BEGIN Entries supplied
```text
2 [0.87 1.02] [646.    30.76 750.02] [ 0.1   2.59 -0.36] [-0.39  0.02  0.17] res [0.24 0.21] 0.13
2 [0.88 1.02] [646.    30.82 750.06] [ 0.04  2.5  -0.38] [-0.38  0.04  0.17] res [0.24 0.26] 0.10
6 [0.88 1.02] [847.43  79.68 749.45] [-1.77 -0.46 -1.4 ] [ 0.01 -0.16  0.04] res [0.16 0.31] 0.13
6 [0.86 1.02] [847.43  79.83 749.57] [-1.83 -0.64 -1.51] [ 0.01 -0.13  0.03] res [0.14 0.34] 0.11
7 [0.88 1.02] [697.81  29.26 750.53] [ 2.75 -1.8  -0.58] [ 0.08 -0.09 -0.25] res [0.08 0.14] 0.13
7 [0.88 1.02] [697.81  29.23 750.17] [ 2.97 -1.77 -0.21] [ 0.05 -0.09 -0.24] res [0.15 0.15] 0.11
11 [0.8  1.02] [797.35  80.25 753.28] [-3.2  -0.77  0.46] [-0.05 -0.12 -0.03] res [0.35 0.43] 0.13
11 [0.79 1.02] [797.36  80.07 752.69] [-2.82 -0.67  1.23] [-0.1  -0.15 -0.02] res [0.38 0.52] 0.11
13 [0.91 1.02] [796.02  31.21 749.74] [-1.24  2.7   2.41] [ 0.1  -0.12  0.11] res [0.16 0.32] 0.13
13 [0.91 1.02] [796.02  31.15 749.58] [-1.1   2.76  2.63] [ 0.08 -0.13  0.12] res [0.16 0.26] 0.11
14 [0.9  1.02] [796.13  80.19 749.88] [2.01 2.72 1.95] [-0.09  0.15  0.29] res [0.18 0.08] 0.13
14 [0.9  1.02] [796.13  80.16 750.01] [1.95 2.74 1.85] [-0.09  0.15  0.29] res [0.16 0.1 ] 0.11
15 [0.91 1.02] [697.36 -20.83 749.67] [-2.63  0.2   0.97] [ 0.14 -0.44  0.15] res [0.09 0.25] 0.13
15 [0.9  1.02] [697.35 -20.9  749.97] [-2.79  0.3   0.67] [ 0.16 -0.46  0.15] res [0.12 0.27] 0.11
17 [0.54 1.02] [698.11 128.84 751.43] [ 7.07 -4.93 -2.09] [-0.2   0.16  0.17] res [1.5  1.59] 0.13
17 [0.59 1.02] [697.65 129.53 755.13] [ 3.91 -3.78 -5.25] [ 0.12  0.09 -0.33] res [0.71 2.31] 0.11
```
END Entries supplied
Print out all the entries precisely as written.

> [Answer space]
```text
2 [0.87 1.02] [646.    30.76 750.02] [ 0.1   2.59 -0.36] [-0.39  0.02  0.17] res [0.24 0.21] 0.13
2 [0.88 1.02] [646.    30.82 750.06] [ 0.04  2.5  -0.38] [-0.38  0.04  0.17] res [0.24 0.26] 0.10
6 [0.88 1.02] [847.43  79.68 749.45] [-1.77 -0.46 -1.4 ] [ 0.01 -0.16  0.04] res [0.16 0.31] 0.13
6 [0.86 1.02] [847.43  79.83 749.57] [-1.83 -0.64 -1.51] [ 0.01 -0.13  0.03] res [0.14 0.34] 0.11
7 [0.88 1.02] [697.81  29.26 750.53] [ 2.75 -1.8  -0.58] [ 0.08 -0.09 -0.25] res [0.08 0.14] 0.13
7 [0.88 1.02] [697.81  29.23 750.17] [ 2.97 -1.77 -0.21] [ 0.05 -0.09 -0.24] res [0.15 0.15] 0.11
11 [0.8  1.02] [797.35  80.25 753.28] [-3.2  -0.77  0.46] [-0.05 -0.12 -0.03] res [0.35 0.43] 0.13
11 [0.79 1.02] [797.36  80.07 752.69] [-2.82 -0.67  1.23] [-0.1  -0.15 -0.02] res [0.38 0.52] 0.11
13 [0.91 1.02] [796.02  31.21 749.74] [-1.24  2.7   2.41] [ 0.1  -0.12  0.11] res [0.16 0.32] 0.13
13 [0.91 1.02] [796.02  31.15 749.58] [-1.1   2.76  2.63] [ 0.08 -0.13  0.12] res [0.16 0.26] 0.11
14 [0.9  1.02] [796.13  80.19 749.88] [2.01 2.72 1.95] [-0.09  0.15  0.29] res [0.18 0.08] 0.13
14 [0.9  1.02] [796.13  80.16 750.01] [1.95 2.74 1.85] [-0.09  0.15  0.29] res [0.16 0.1 ] 0.11
15 [0.91 1.02] [697.36 -20.83 749.67] [-2.63  0.2   0.97] [ 0.14 -0.44  0.15] res [0.09 0.25] 0.13
15 [0.9  1.02] [697.35 -20.9  749.97] [-2.79  0.3   0.67] [ 0.16 -0.46  0.15] res [0.12 0.27] 0.11
17 [0.54 1.02] [698.11 128.84 751.43] [ 7.07 -4.93 -2.09] [-0.2   0.16  0.17] res [1.5  1.59] 0.13
17 [0.59 1.02] [697.65 129.53 755.13] [ 3.91 -3.78 -5.25] [ 0.12  0.09 -0.33] res [0.71 2.31] 0.11
```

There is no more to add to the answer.